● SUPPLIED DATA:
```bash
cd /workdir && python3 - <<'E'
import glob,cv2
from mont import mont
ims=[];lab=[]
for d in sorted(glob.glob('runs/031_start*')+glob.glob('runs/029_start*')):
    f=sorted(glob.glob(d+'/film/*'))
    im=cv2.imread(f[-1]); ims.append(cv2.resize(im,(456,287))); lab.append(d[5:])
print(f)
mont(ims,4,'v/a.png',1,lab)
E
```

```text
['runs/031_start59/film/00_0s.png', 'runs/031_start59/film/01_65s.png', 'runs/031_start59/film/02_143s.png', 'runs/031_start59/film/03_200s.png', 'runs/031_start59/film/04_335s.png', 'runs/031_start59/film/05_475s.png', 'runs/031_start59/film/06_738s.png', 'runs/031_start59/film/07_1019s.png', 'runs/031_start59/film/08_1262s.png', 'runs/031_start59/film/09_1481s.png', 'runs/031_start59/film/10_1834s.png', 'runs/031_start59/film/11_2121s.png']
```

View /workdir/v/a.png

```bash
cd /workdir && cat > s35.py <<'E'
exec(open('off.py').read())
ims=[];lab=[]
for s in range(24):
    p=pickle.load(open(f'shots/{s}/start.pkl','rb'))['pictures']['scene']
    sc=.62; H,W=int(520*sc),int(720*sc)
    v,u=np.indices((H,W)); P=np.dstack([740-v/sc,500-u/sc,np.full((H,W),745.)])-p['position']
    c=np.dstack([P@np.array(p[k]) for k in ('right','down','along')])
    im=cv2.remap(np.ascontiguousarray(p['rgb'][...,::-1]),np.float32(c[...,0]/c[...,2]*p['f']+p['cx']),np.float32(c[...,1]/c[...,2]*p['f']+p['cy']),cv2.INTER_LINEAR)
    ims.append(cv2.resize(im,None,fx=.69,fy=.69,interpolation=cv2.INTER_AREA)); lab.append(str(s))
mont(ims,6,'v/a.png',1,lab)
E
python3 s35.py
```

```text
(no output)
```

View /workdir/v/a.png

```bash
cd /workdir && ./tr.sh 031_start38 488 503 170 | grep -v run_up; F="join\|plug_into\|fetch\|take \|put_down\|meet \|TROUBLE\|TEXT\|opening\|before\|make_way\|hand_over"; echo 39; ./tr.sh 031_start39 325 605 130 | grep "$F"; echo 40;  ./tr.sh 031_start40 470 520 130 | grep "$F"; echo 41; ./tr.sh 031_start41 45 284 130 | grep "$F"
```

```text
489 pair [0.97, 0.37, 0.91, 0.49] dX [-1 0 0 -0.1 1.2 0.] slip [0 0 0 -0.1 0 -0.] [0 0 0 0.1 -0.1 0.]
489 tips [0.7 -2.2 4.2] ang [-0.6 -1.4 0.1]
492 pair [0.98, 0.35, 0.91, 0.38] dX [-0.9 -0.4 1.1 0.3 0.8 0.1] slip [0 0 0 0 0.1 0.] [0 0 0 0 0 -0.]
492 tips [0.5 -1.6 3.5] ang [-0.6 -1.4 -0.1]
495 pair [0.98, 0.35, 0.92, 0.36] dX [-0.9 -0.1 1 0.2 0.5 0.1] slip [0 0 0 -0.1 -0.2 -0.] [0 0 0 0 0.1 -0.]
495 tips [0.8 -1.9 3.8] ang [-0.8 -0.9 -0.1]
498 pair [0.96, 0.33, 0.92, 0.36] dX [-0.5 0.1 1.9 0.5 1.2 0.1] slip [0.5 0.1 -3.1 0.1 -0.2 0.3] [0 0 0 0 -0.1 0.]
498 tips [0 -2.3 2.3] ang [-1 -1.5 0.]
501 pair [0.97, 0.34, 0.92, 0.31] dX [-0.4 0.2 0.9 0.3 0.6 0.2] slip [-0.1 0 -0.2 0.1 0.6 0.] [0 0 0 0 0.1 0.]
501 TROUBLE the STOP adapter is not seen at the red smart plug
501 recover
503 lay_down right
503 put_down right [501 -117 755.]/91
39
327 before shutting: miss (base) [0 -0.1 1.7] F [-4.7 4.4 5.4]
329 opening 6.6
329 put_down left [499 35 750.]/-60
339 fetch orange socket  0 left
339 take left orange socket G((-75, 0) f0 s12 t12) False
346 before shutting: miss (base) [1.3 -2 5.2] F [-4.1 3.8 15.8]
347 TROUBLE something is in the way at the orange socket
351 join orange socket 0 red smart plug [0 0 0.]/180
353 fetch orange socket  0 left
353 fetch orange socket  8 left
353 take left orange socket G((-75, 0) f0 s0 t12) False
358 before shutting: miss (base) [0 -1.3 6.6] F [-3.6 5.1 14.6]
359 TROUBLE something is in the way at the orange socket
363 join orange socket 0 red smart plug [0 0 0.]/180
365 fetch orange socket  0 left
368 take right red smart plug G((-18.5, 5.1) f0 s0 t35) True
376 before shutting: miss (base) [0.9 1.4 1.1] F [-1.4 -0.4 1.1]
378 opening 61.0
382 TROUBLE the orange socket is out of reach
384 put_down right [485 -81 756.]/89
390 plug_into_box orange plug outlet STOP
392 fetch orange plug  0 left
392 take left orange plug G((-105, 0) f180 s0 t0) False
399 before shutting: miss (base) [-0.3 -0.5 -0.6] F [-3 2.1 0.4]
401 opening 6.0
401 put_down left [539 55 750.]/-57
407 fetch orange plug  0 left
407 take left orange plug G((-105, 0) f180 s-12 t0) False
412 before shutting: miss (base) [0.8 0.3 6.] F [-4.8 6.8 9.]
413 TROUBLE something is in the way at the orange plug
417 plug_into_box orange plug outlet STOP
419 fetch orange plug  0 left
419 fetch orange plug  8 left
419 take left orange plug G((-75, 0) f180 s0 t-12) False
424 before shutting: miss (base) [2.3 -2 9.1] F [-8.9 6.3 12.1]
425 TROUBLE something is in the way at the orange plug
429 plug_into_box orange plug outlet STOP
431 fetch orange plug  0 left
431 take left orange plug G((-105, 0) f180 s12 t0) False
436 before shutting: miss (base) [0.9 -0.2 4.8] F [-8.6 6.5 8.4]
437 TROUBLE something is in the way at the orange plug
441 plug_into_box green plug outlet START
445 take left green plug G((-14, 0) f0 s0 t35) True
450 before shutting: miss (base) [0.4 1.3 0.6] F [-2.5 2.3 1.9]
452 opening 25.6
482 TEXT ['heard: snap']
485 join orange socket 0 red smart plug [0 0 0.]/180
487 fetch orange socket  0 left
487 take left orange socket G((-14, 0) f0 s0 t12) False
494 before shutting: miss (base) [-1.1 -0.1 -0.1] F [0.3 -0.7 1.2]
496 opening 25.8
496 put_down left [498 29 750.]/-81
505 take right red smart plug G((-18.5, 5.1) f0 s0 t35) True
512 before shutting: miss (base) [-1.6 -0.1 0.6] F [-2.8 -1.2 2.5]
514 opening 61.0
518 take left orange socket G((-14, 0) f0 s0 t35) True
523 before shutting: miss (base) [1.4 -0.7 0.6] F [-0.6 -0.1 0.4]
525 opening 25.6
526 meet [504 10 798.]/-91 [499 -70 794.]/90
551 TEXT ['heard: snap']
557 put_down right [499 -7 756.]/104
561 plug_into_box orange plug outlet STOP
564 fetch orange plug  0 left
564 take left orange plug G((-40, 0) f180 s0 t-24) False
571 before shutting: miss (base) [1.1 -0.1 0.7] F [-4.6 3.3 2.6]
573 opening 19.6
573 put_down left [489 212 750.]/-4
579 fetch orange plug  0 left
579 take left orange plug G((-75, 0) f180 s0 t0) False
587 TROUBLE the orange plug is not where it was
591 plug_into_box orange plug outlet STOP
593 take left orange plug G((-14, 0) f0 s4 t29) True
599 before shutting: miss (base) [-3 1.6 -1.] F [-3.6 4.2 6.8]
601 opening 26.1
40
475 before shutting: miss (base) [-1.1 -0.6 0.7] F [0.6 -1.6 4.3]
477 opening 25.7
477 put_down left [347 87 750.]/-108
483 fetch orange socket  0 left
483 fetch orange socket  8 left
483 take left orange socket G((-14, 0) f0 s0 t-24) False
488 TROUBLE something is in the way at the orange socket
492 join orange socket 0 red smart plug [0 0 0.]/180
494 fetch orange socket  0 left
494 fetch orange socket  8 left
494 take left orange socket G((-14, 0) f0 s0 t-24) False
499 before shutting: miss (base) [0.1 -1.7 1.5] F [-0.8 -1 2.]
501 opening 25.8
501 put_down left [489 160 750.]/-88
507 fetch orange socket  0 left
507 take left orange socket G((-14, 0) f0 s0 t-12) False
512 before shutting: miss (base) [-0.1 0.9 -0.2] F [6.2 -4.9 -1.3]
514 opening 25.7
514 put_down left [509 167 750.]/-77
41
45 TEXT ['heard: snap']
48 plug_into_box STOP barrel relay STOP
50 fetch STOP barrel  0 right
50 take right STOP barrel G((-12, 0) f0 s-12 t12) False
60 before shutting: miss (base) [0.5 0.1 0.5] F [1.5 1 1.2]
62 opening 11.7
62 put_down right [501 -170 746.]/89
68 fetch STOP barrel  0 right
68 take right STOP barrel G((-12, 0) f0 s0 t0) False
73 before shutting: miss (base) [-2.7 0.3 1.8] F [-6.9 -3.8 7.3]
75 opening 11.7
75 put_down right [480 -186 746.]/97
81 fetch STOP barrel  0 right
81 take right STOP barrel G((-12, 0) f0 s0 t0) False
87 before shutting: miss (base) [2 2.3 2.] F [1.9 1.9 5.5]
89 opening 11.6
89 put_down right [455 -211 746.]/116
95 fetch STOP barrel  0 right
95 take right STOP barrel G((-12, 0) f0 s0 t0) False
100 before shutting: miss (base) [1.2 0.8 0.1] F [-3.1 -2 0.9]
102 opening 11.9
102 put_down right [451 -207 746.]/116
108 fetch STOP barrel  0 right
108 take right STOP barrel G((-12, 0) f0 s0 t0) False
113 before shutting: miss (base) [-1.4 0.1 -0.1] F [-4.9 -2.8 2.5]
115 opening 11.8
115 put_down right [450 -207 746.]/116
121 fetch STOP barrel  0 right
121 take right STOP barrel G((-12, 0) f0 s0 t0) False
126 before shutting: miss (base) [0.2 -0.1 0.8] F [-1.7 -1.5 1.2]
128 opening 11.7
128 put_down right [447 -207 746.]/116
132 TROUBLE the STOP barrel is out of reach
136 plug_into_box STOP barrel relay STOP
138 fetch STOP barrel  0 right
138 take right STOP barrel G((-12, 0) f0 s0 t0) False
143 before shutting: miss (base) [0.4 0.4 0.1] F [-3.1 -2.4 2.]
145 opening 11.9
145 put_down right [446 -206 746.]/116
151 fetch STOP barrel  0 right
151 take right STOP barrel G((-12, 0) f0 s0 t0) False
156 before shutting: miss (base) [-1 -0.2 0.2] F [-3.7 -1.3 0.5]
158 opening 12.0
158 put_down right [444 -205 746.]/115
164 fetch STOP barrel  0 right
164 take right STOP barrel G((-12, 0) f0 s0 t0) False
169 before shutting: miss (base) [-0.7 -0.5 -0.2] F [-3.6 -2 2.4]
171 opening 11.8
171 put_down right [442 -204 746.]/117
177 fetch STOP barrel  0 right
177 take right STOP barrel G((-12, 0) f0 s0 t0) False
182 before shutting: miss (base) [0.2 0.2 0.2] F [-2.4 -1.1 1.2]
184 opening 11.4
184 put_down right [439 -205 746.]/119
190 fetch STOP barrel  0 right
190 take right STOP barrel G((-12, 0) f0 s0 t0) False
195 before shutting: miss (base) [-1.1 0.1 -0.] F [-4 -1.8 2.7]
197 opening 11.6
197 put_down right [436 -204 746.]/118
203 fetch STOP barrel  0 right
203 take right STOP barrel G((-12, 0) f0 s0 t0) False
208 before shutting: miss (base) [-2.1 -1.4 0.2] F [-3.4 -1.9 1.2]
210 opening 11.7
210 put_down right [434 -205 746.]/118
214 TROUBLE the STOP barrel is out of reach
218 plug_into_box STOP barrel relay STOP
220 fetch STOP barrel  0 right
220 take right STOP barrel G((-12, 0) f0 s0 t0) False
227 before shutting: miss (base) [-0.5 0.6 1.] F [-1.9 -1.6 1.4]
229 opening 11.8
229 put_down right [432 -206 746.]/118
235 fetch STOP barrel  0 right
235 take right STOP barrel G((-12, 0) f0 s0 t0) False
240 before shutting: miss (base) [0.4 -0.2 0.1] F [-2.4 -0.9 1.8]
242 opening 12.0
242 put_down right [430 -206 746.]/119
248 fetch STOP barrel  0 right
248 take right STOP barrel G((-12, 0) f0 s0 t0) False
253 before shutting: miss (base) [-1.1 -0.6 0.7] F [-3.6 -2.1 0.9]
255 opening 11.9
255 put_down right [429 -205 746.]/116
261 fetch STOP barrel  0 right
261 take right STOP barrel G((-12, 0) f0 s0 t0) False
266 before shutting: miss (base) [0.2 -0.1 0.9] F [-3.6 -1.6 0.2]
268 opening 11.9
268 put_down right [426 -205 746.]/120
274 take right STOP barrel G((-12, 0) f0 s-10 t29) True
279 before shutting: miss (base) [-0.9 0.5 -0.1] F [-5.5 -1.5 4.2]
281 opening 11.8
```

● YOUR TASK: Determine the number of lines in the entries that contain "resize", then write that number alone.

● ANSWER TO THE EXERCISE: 2